When Paul says this in 1 Cor. 6, he’s mainly talking about sex. Some people were saying it’s no big deal to sleep with a prostitute. This was because for many people in the ancient world, sleeping with a prostitute didn’t really constitute adultery. It was just a way of relieving excess passions. Paul will not agree with this. Sleeping with someone is making yourself united to that someone regardless. That’s why he goes on in 1 Cor. 7 to say that men and women who burn with desire should get married so they do have a place for those passions and when married, they should not withhold from one another except for by mutual consent and even then, only for a short time so they will not be tempted. Blatantly, Paul says one of the reasons to get married is so that you can have sex and that is part of the deal.

So I told this girl about the dangers of our society. If you live together before marriage, you are more likely to have a divorce. When you do that, you’re essentially testing one another and that in an area of immense intimacy. It can’t be a place of freedom and trust then because you know somewhere you’re always being judged. Of course, some people can bring this attitude to marriage and if so, that needs to be eliminated.
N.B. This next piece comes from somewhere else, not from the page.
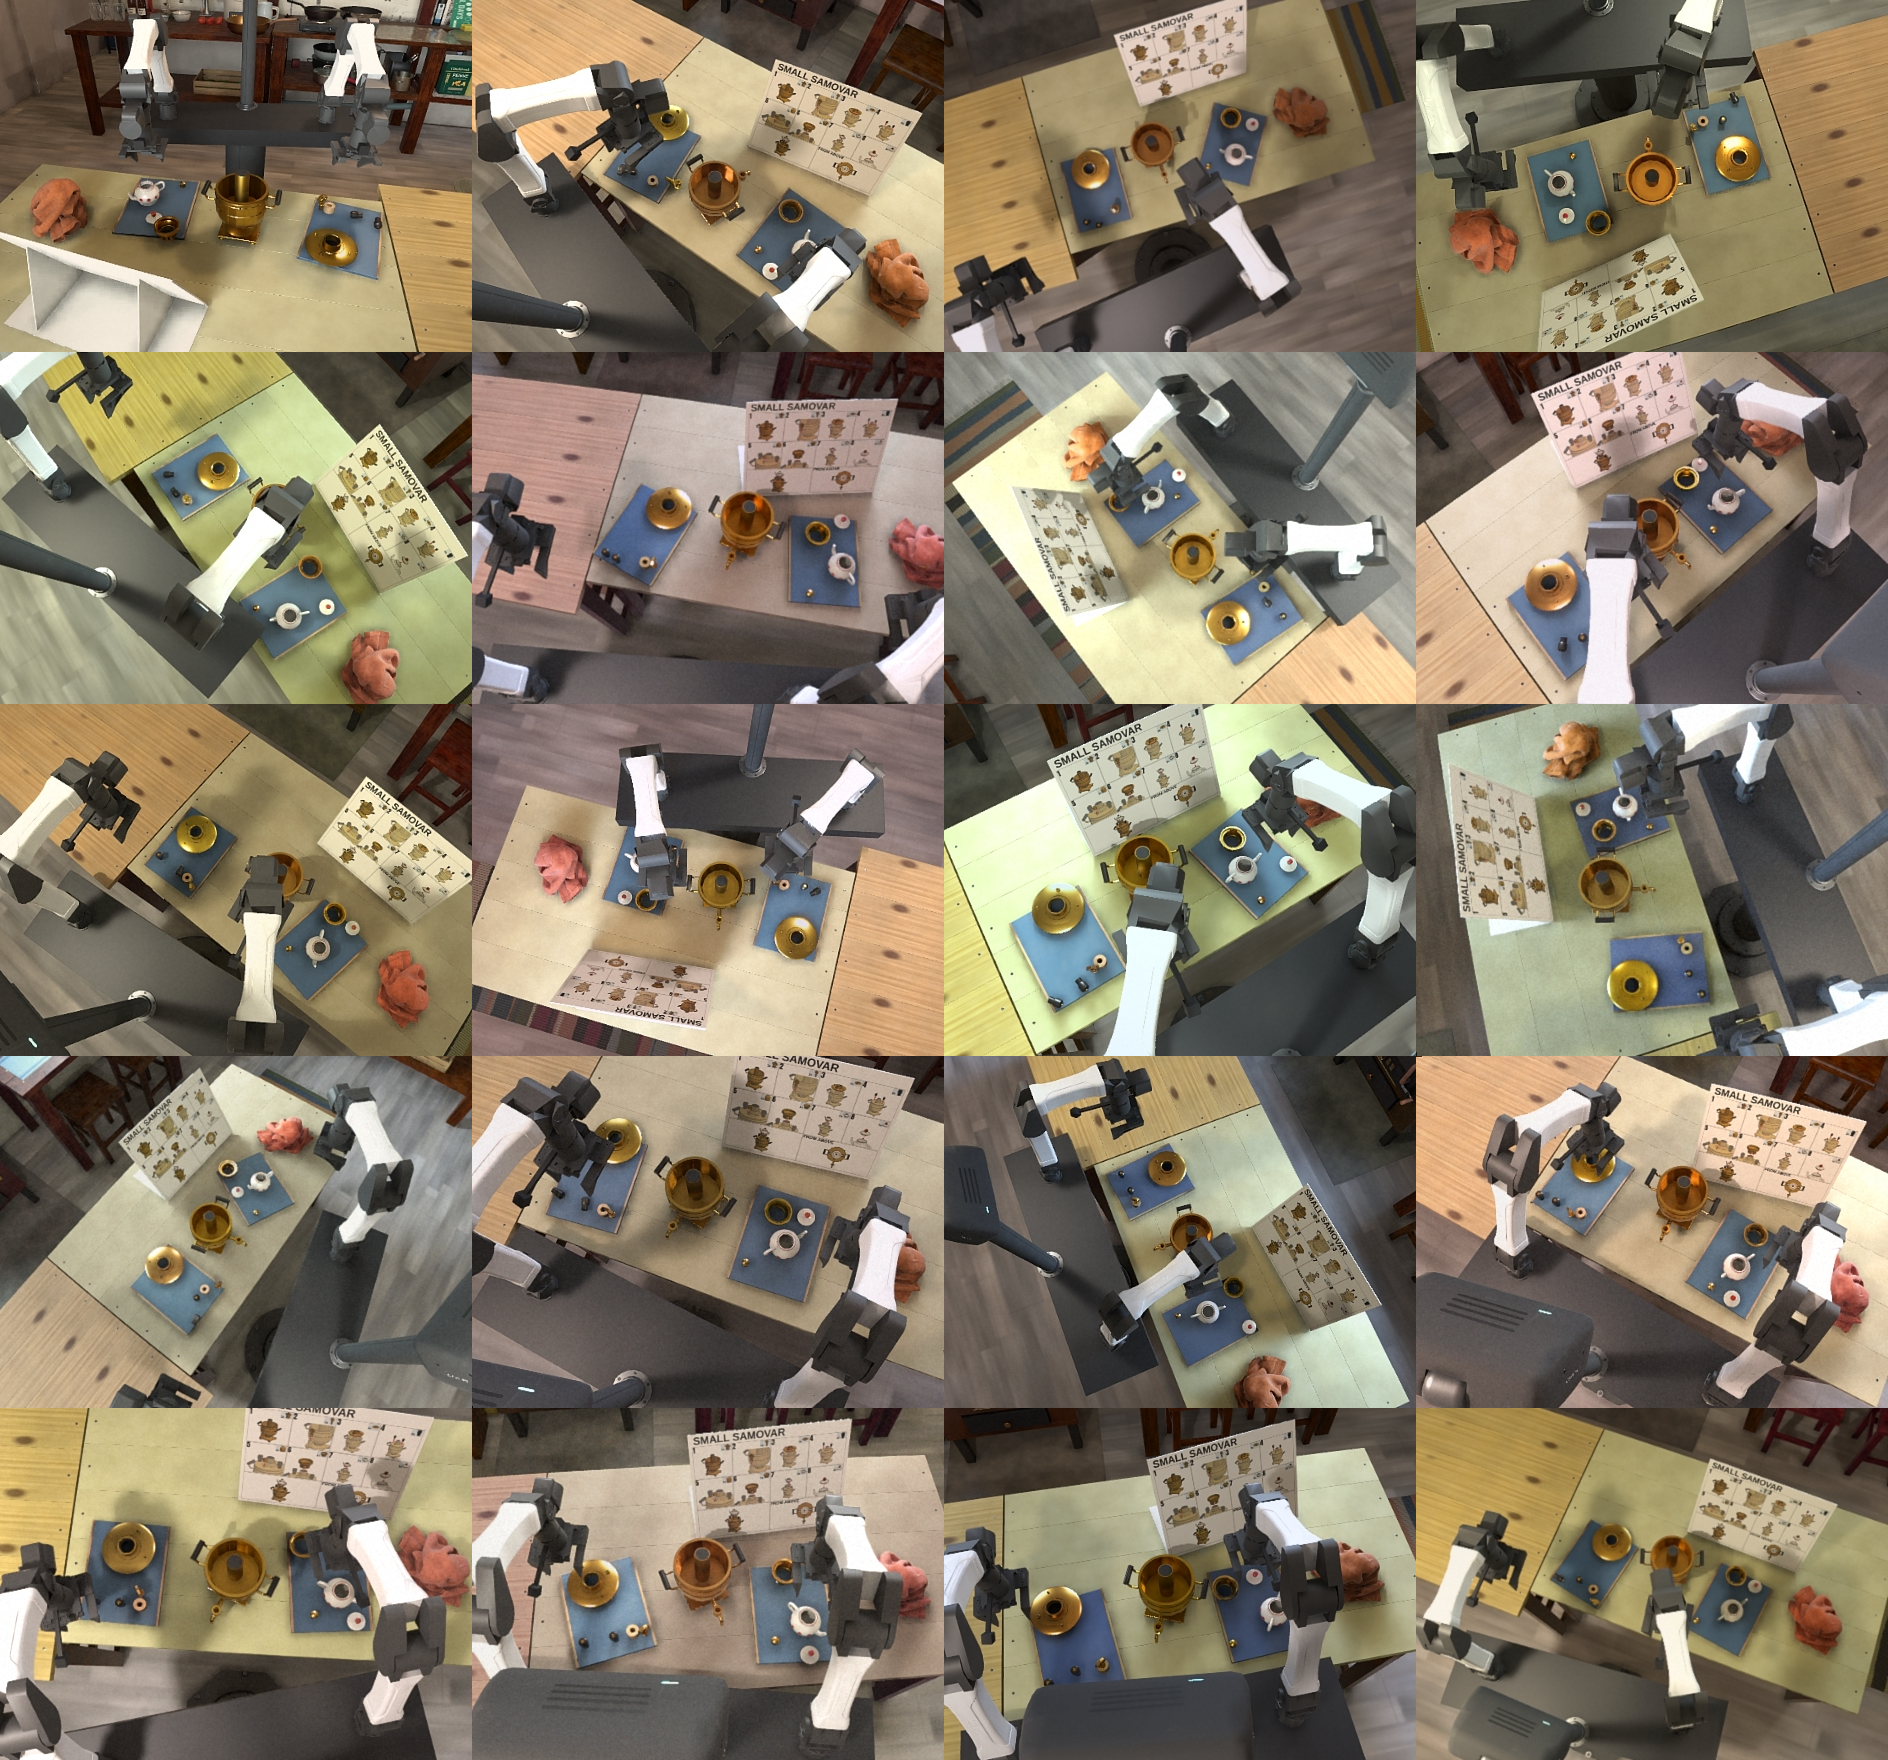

I also said that two groups of people were talked to about the idea of living together. One group said that this is a stepping stone and they were working on getting married. The second group said that things are going fine and they see no change in the future. She didn’t get what I was asking when I asked who made up what group. Allie then said, “Which group was the men and which one was the women?” It wasn’t hard to figure out that the women are group one and the men are group two.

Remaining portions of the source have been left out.